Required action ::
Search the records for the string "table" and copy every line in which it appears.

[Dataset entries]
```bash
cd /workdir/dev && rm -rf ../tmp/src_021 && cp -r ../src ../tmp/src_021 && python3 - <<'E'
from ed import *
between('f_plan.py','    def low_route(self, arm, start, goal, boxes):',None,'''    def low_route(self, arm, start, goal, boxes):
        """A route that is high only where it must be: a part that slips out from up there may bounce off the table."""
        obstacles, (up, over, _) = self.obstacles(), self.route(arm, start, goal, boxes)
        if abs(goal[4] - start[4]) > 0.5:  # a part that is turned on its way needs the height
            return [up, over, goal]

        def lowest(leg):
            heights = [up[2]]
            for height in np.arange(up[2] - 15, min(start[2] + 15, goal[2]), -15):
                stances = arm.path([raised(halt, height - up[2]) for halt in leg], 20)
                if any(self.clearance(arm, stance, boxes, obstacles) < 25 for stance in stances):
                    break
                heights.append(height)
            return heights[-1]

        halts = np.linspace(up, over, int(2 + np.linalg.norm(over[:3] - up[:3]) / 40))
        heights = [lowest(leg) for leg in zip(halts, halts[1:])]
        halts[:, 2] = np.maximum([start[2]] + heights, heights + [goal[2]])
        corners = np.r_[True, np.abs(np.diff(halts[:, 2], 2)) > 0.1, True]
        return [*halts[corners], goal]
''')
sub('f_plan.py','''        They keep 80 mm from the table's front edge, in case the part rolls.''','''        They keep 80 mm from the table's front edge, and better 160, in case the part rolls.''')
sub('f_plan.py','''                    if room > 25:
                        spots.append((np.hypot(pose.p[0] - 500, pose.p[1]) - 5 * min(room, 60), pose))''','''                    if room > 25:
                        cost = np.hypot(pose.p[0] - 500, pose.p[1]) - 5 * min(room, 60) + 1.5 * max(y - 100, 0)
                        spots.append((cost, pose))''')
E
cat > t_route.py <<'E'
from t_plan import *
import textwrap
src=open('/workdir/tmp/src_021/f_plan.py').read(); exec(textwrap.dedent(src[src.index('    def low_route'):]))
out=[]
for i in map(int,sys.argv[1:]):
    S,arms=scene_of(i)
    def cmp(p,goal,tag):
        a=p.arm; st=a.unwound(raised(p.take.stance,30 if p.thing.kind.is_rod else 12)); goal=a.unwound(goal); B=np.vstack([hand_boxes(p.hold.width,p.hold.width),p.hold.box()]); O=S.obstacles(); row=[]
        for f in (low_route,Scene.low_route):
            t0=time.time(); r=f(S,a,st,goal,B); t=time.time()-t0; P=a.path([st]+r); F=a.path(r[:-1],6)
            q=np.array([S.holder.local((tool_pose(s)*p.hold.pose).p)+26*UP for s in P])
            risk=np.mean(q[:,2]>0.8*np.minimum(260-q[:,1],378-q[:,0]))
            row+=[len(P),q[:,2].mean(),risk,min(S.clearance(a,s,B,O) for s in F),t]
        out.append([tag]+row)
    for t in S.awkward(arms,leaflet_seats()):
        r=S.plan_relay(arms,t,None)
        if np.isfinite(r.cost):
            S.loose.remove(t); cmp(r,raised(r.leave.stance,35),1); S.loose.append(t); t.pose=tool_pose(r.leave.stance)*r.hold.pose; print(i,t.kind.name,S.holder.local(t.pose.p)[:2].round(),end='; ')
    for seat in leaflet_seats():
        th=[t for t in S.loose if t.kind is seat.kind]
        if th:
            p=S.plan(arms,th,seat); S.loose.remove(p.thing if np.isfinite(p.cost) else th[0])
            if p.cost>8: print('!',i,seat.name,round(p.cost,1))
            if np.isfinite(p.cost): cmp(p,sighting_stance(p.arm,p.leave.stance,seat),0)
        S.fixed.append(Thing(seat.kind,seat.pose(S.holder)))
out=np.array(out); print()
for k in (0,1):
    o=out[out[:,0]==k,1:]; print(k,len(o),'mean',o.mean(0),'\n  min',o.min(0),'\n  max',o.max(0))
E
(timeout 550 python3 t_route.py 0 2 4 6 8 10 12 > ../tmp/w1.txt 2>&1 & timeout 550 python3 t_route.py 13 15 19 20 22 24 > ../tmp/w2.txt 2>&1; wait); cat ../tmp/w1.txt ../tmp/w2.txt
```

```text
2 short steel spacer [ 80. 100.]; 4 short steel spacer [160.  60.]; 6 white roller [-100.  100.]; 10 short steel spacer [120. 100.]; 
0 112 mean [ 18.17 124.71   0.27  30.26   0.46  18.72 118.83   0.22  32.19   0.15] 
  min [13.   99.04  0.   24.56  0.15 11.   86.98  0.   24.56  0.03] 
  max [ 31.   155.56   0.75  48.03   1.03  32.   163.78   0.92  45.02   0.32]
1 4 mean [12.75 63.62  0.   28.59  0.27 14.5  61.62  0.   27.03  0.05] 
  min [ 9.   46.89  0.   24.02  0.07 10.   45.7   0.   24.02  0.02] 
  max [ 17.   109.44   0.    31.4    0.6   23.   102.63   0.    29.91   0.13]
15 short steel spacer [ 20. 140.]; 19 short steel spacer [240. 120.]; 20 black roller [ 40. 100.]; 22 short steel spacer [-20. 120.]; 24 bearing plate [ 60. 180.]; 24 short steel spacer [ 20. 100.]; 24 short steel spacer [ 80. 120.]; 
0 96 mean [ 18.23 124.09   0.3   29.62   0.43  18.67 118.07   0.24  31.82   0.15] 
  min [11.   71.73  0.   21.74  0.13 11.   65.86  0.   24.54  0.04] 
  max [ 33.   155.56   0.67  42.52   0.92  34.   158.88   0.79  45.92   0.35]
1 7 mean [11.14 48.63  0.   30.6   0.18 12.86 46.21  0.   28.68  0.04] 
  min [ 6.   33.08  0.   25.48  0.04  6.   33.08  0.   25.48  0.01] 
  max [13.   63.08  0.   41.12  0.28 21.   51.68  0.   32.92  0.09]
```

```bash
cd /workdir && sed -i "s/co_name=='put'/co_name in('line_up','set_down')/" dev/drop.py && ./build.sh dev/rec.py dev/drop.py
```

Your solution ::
        """A route that is high only where it must be: a part that slips out from up there may bounce off the table."""
sub('f_plan.py','''        They keep 80 mm from the table's front edge, in case the part rolls.''','''        They keep 80 mm from the table's front edge, and better 160, in case the part rolls.''')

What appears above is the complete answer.